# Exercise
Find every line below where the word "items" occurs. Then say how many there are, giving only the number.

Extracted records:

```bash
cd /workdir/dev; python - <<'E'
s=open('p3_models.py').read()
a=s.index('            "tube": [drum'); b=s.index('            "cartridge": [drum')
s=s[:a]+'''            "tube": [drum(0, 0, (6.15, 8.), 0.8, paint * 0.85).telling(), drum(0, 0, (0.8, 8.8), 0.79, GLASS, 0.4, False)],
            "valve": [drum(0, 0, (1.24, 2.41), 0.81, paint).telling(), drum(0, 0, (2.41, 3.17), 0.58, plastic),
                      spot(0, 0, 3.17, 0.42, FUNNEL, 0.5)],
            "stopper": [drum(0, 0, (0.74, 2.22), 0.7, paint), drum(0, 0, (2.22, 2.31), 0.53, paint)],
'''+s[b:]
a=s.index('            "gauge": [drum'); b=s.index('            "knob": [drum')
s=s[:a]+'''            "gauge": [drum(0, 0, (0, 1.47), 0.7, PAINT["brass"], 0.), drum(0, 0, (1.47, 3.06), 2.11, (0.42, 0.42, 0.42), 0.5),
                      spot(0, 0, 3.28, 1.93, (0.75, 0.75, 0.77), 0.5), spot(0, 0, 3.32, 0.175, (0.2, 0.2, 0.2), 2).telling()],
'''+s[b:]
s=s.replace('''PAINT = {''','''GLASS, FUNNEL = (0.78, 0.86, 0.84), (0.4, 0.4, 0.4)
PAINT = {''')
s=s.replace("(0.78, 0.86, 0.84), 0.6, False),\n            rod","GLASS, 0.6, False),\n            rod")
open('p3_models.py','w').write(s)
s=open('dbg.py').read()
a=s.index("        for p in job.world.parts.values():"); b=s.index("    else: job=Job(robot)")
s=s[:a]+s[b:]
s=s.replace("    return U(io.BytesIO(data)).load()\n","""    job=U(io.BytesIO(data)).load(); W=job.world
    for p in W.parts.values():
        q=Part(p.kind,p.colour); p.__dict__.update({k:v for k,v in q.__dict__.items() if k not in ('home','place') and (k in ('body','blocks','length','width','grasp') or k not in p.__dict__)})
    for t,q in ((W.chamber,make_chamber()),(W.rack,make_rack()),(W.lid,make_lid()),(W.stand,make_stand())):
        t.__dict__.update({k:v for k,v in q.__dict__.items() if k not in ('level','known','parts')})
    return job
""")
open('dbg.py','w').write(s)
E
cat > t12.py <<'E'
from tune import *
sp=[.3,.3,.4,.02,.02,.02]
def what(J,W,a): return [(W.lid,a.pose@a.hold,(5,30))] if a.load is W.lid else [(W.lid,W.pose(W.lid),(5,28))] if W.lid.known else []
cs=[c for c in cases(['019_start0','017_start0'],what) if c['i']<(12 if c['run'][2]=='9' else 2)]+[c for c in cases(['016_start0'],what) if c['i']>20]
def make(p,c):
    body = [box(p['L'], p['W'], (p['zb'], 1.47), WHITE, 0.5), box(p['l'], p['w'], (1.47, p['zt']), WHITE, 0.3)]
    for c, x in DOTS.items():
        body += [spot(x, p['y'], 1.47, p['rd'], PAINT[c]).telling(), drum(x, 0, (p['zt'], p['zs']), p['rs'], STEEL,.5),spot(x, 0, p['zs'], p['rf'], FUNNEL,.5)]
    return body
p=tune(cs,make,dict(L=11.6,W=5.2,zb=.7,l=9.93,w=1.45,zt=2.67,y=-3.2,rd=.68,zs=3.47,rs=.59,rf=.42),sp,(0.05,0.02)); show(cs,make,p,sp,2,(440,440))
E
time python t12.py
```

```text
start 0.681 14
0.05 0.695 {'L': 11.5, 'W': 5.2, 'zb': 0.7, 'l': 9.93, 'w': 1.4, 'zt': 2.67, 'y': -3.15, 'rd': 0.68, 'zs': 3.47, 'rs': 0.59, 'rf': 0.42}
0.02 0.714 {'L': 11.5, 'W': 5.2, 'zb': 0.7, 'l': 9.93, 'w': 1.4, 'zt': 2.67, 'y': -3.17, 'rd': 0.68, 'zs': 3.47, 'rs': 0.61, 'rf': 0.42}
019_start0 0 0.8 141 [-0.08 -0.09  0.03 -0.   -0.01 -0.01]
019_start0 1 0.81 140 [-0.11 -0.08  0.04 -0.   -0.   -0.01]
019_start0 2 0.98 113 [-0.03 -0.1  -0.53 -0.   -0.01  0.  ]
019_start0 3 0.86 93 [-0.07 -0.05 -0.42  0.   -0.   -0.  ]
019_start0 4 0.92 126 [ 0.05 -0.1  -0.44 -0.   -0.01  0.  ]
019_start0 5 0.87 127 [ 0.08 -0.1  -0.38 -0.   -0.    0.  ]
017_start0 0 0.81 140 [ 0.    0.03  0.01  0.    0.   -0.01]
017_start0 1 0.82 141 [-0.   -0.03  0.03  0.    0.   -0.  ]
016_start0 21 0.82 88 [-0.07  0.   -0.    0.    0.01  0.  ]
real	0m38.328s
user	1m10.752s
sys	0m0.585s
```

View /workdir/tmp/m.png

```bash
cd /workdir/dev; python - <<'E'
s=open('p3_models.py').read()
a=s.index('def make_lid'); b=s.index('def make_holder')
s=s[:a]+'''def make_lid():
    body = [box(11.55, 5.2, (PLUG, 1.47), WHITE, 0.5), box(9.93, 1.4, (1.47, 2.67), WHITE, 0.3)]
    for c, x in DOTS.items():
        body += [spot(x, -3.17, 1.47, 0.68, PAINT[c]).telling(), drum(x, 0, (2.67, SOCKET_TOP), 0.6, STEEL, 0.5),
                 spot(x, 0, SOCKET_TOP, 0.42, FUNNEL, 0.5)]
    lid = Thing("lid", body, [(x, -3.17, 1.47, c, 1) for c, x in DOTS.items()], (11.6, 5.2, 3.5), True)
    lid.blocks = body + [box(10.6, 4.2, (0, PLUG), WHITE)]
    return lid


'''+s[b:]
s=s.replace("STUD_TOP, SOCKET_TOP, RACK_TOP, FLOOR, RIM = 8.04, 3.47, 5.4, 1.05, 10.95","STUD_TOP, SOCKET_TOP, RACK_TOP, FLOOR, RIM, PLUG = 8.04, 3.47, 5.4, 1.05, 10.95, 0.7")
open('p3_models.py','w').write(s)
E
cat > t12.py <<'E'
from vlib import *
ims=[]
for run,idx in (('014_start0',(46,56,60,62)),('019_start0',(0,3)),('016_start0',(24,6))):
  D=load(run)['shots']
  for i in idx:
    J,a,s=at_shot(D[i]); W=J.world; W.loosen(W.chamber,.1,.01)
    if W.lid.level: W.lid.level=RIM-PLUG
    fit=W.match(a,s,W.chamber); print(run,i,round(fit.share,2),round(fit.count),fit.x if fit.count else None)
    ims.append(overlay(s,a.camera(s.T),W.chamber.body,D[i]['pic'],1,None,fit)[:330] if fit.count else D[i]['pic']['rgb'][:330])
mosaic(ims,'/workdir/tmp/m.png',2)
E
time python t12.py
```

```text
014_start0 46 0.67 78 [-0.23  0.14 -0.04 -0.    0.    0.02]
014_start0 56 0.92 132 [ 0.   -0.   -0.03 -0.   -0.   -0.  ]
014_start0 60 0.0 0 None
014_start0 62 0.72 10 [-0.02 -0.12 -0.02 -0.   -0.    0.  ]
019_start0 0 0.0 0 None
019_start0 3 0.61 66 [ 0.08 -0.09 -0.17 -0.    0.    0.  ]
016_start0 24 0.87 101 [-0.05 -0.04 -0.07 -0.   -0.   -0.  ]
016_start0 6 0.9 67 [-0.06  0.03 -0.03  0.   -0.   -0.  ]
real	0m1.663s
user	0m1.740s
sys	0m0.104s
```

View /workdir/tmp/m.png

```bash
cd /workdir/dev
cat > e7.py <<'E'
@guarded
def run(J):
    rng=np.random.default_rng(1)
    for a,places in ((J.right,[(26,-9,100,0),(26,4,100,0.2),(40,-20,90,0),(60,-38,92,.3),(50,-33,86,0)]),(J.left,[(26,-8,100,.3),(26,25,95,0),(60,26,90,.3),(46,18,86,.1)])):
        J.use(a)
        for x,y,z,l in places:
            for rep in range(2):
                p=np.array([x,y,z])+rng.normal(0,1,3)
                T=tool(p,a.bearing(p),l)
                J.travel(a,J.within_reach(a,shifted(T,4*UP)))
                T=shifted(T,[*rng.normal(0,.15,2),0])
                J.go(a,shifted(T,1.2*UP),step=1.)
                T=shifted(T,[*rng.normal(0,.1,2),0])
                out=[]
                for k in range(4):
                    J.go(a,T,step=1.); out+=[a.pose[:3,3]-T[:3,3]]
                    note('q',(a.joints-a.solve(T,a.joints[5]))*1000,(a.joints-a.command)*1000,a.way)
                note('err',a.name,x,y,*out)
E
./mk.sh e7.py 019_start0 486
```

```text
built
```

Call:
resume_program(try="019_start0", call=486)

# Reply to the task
5